Next-Generation Sequencing

Abstract

Endometrial cancers are the most frequently diagnosed gynecological malignancy and were expected to be the seventh leading cause of cancer death among American women in 2015. The majority of endometrial cancers are of serous or endometrioid histology. Most human tumors, including endometrial tumors, are driven by the acquisition of pathogenic mutations in cancer genes. Thus, the identification of somatic mutations within tumor genomes is an entry point toward cancer gene discovery. However, efforts to pinpoint somatic mutations in human cancers have, until recently, relied on high-throughput sequencing of single genes or gene families using Sanger sequencing.
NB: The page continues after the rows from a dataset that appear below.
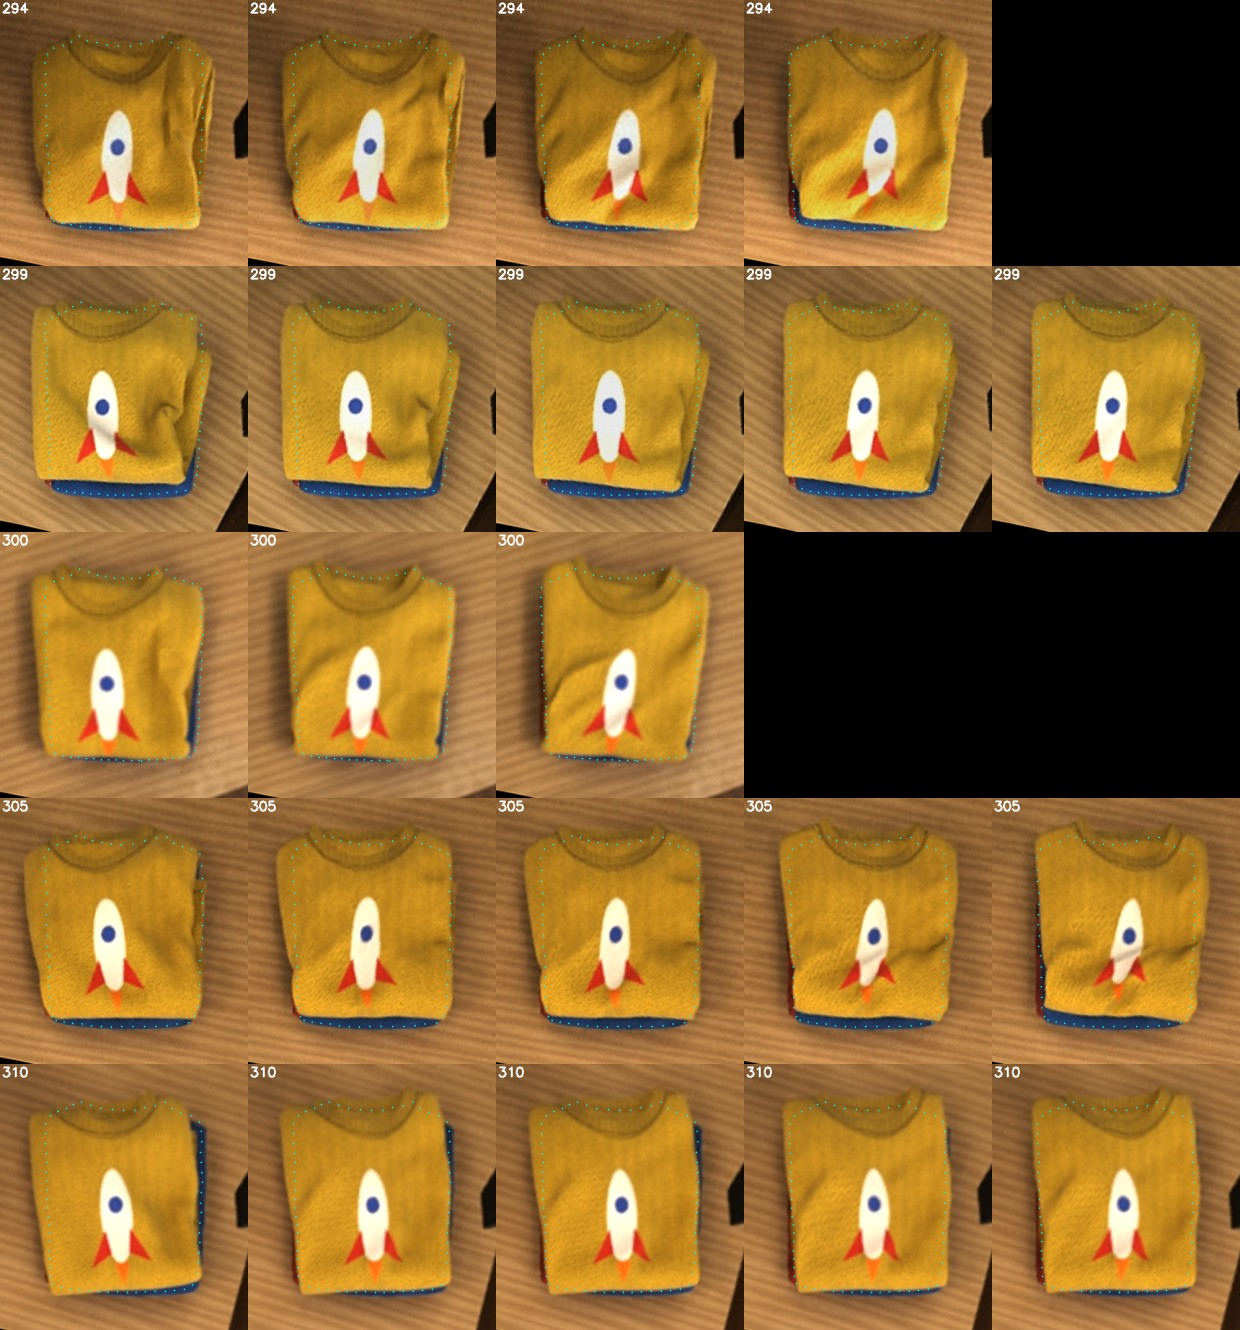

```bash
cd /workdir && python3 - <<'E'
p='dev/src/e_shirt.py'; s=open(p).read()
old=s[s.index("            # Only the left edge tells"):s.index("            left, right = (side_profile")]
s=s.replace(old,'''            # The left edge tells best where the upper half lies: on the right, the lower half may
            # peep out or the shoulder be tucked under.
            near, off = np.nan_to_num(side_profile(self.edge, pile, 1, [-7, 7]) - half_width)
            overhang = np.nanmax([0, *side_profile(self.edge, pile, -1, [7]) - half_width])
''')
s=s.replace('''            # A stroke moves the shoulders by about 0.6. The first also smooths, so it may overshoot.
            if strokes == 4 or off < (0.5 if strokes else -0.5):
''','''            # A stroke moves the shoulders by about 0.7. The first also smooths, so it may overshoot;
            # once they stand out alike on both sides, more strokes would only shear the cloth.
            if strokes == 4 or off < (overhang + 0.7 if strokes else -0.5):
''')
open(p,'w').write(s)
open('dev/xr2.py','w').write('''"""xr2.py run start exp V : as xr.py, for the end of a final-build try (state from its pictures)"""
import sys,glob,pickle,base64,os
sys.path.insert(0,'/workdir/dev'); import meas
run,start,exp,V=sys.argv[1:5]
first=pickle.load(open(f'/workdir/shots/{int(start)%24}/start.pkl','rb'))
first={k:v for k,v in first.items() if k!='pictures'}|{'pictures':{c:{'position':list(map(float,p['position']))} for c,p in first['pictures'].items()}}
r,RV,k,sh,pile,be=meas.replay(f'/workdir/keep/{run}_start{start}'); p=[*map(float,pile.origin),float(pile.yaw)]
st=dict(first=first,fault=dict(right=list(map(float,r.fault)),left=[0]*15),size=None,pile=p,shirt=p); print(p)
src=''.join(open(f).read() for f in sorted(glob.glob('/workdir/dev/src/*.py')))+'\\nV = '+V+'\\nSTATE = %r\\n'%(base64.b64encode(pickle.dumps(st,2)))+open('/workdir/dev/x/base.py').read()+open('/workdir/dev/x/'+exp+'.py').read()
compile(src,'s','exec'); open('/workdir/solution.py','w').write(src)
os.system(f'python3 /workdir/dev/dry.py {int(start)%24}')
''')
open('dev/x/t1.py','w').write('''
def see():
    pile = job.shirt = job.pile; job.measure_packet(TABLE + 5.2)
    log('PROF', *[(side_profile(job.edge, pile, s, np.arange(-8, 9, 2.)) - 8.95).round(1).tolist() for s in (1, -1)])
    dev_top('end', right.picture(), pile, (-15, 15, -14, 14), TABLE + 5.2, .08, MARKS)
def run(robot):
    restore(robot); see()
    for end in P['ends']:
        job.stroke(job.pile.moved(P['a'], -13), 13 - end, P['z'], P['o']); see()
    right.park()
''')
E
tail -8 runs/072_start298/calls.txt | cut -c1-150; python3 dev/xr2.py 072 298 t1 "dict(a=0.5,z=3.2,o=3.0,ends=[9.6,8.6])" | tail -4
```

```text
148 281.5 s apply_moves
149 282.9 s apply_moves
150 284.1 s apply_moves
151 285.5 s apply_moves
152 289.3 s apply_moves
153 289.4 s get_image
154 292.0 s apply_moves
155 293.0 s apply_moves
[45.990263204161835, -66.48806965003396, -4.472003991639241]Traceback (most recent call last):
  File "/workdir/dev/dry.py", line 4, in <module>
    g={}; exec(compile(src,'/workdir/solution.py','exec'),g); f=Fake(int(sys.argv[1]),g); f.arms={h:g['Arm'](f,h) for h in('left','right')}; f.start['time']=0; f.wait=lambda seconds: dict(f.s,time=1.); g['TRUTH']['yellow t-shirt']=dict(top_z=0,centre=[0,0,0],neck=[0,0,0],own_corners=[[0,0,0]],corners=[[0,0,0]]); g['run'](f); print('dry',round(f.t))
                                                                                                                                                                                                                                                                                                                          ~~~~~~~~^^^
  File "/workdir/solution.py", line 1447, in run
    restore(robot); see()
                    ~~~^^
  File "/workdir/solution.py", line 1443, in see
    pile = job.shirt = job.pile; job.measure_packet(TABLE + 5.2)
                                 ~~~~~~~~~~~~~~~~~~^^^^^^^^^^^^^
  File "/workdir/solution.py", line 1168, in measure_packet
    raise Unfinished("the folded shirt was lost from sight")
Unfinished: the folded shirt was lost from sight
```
Although this approach has been fruitful, the cost and throughput of Sanger sequencing generally prohibits systematic sequencing of the ~22,000 genes that make up the exome. The recent development of next-generation sequencing technologies changed this paradigm by providing the capability to rapidly sequence exomes, transcriptomes, and genomes at relatively low cost. Remarkably, the application of this technology to catalog the mutational landscapes of endometrial tumor exomes, transcriptomes, and genomes has revealed, for the first time, that serous and endometrioid endometrial cancers can be classified into four distinct molecular subgroups. In this chapter, we overview the characteristic genomic features of each subgroup and discuss the known and putative cancer genes that have emerged from next-generation sequencing of endometrial carcinomas.

Keywords: Cancer; Endometrial; Exome; Genetic; Genomic; Mutation; Next-generation sequencing; Uterine.